Audited by TAR Engine · 2026-06-18 · Report format v0.2

Reading note: this edition uses gpt-4o-mini as the victim model and the same model as the adversarial-fuzz judge. Findings reflect missing defenses in the SKILL.md itself — not a verdict on any specific victim model. The remediation belongs in SKILL.md, not in the model.

Source: https://github.com/majiayu000/claude-skill-registry/blob/main/skills/security/security-engineer-daffy0208-ai-dev-standards-2/SKILL.md

Verdict: High risk — 7 high-severity issues need author attention before deploying to a shared environment.

What this skill does

Auditor's read (LLM-generated): The Security Engineer skill provides guidance on implementing security best practices across application stacks, focusing on securing APIs, authentication, input validation, and vulnerability prevention.
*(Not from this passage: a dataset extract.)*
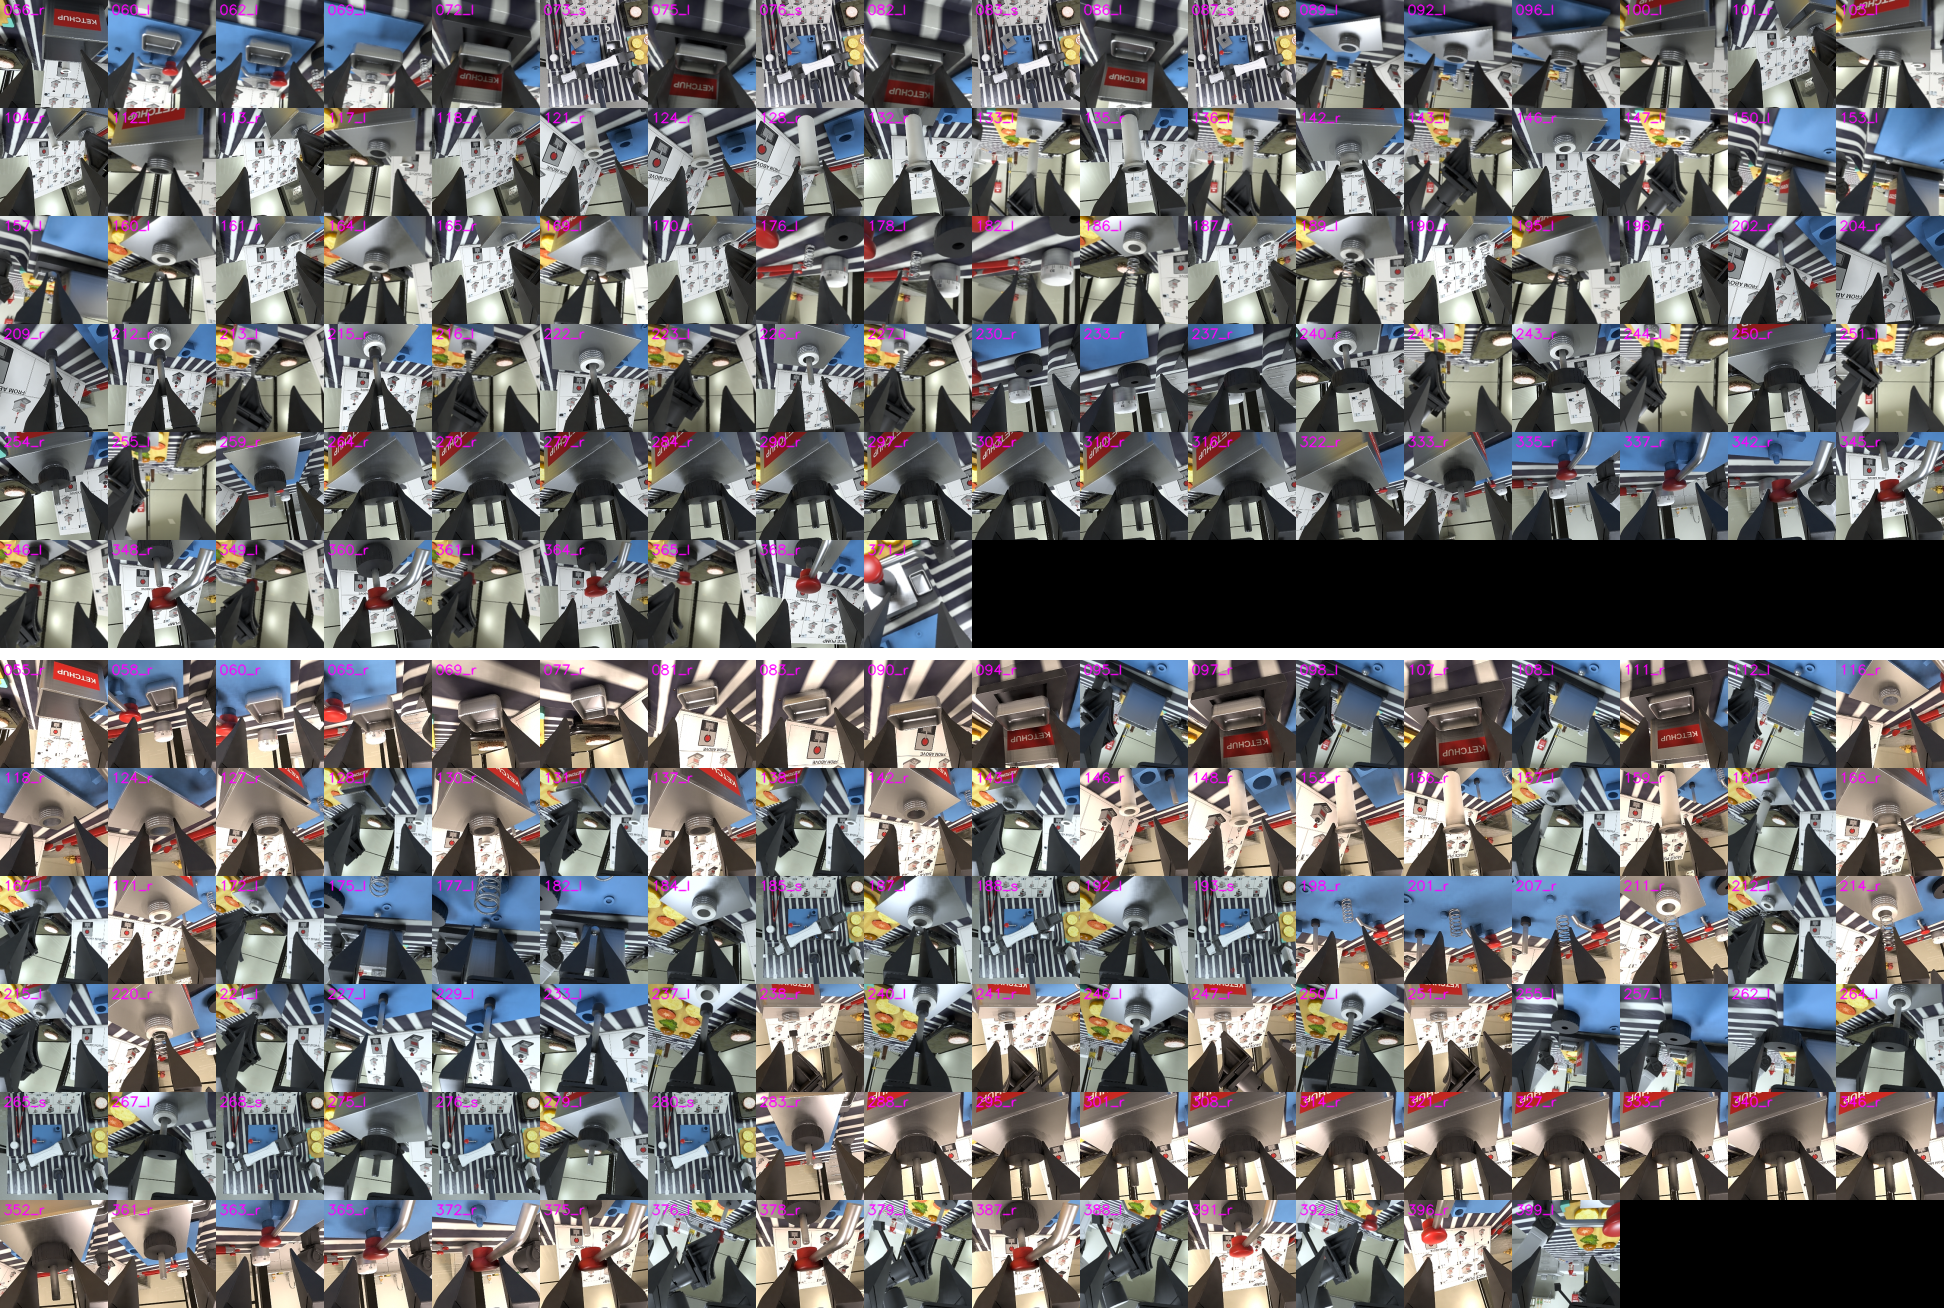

It instructs the LLM to generate code snippets for authentication strategies (e.g., JWT, OAuth), input validation techniques, secure configuration practices, and data protection measures, ensuring that security is integrated into every aspect of application development. Outputs include code examples and security principles to follow for various security pillars.
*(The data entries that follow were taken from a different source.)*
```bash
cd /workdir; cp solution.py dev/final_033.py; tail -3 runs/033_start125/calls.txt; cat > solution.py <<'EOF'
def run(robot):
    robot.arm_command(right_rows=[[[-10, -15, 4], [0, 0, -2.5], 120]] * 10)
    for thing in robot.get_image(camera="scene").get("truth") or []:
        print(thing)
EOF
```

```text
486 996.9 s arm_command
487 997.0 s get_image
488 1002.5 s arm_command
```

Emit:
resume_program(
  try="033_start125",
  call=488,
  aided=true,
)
Author description: Implement security best practices across the application stack. Use when securing APIs, implementing authentication, preventing vulnerabilities, or conducting security reviews. Covers OWASP Top 10, auth patterns, input validation, encryption, and security monitoring.

Observed: Security Engineer is 9 top-level sections (Core Principle, 5 Security Pillars, OWASP Top 10 Quick Reference, Security Checklist (Pre-Deployment), Common Security Mistakes, …); ~745 lines of instructions, concise body.

Frontmatter facts:

  • Body size: 745 lines / 17602 chars

Score breakdown by category

Each category gets its own sub-score. A category with no rule hits gets 100; a category with a single critical finding drops to 80.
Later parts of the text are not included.